Cai por terra, aqui, o argumento de Rafael Tomaz, no sentido de que a prisão domiciliar deveria ser deferida pelos respectivos juízes, obrigatória e indistintamente, a todas as mulheres presas preventivamente e que tenham filhos menores de 12 anos. Não necessariamente. Cada caso tem nuances específicas. O Direito é uma unidade, devendo ser interpretado sistematicamente, observando-se elementos sintáticos, semânticos e pragmáticos. E, exatamente porque existem várias espécies de crimes, com gravidades, lesividades e consequências potencialmente diversas, é que a situação deve ser analisada pontualmente pelo juiz. Gravidade do crime ou a lesividade e seus efeitos não são requisitos condicionantes da conversão ou não da prisão preventiva em domiciliar. Mas podem influenciar, sim, o exercício do poder discricionário do juiz, na sua análise do contexto interpretativo, de modo a ajudá-lo na construção dos fundamentos de sua decisão.

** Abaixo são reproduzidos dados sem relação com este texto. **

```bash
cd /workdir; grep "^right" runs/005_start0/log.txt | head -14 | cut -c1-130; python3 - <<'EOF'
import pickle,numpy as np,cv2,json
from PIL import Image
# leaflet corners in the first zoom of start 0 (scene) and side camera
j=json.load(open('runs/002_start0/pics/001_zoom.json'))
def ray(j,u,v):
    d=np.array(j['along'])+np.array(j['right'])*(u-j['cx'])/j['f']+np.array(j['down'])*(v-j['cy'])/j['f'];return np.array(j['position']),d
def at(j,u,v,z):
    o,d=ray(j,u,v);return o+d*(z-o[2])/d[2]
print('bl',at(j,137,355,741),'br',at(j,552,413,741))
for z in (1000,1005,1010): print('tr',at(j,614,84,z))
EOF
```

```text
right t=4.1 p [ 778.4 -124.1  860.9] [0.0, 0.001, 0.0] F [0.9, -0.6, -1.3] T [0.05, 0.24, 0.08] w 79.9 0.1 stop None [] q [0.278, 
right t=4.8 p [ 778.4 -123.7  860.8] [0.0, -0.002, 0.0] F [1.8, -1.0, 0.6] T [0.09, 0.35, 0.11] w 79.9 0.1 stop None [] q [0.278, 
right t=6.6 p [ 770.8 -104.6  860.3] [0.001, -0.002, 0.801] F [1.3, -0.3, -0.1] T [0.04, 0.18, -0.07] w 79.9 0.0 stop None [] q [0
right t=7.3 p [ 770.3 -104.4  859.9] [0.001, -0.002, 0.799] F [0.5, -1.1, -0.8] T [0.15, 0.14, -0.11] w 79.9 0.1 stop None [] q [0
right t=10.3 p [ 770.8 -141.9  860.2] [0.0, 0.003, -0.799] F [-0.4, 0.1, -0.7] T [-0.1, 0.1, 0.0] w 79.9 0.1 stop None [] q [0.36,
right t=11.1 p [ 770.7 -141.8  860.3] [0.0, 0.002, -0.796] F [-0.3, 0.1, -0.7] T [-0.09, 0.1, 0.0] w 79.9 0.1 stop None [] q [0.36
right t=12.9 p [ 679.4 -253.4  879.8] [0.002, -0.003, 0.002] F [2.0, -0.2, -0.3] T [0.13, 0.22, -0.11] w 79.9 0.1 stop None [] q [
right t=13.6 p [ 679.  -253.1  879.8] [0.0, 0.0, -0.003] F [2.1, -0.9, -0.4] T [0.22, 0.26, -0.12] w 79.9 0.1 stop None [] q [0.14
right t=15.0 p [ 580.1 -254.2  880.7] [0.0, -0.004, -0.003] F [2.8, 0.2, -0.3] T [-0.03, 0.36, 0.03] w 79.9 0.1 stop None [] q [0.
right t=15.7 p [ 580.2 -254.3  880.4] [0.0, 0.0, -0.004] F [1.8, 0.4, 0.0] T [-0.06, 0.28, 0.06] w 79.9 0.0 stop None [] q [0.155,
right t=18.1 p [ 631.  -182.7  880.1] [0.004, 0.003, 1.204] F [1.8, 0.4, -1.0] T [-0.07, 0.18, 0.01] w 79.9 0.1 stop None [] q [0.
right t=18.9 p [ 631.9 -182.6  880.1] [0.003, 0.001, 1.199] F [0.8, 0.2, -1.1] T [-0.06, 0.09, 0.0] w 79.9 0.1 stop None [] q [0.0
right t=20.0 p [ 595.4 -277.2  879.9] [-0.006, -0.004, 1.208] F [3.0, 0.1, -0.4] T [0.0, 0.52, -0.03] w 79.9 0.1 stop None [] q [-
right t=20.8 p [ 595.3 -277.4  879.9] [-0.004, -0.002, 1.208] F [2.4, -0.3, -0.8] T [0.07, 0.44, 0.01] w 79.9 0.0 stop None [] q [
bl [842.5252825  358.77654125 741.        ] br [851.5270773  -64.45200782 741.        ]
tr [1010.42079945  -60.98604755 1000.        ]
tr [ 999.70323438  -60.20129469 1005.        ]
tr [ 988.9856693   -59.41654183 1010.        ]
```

Se deve ser assim, a decisão do desembargador federal Abel Gomes, ao ter revogado a prisão domiciliar da ex-primeira dama do governo do RJ, sob o argumento de violação da igualdade de tratamento, em relação às diversas detentas que podem estar em situação similar e não auferem o benefício legal, foi juridicamente insuficiente em sua fundamentação. Não digo juridicamente inadequada, porque, se fosse ampliado o contexto da interpretação, bem como fossem esmiuçados os efeitos pragmáticos e seus reflexos sociais no próprio Direito como um todo, a revogação poderia ser juridicamente adequada.
Para empregarmos, neste caso, o argumento da igualdade de tratamento, teríamos que pressupor que a expressão “poderá” tem o sentido de “deverá“. Seria como se todos os juízes tivessem o dever de converter a prisão preventiva em domiciliar, tendo em vista algum caso paradigmático, e não o tivessem fazendo. Não se trata disso.
Termino, com uma constatação incômoda: infelizmente, aqui no Brasil, os juízes – representados, atualmente, por Sérgio Moro e Marcelo Bretas – que atuam com eficiência e seriedade, buscando combater a criminalidade por meio de uma interpretação do direito penal adequada e mais restritiva de direitos – o que é plenamente desejável, para que o Direito tenha credibilidade e cumpra seu papel predominantemente inibitório – não recebem apoio de juristas e advogados criminalistas.
Pelo contrário. De modo retórico e esperneante, a elite dos criminalistas, em seus ensaios e discursos, faz questão de omitir os efeitos trágicos das condutas criminosas para a sociedade e para o Direito – como se esse contexto fosse desprezível e não compusesse o objeto da interpretação – e, ainda, fica repisando o argumento fantasioso de que a população quer vingança, tentando “vender” essa ideia junto aos tribunais, de modo a influenciar na construção de uma jurisprudência penal “garantista” (ou anarquista) que seria adequada à Suíça, por exemplo; jamais ao Brasil!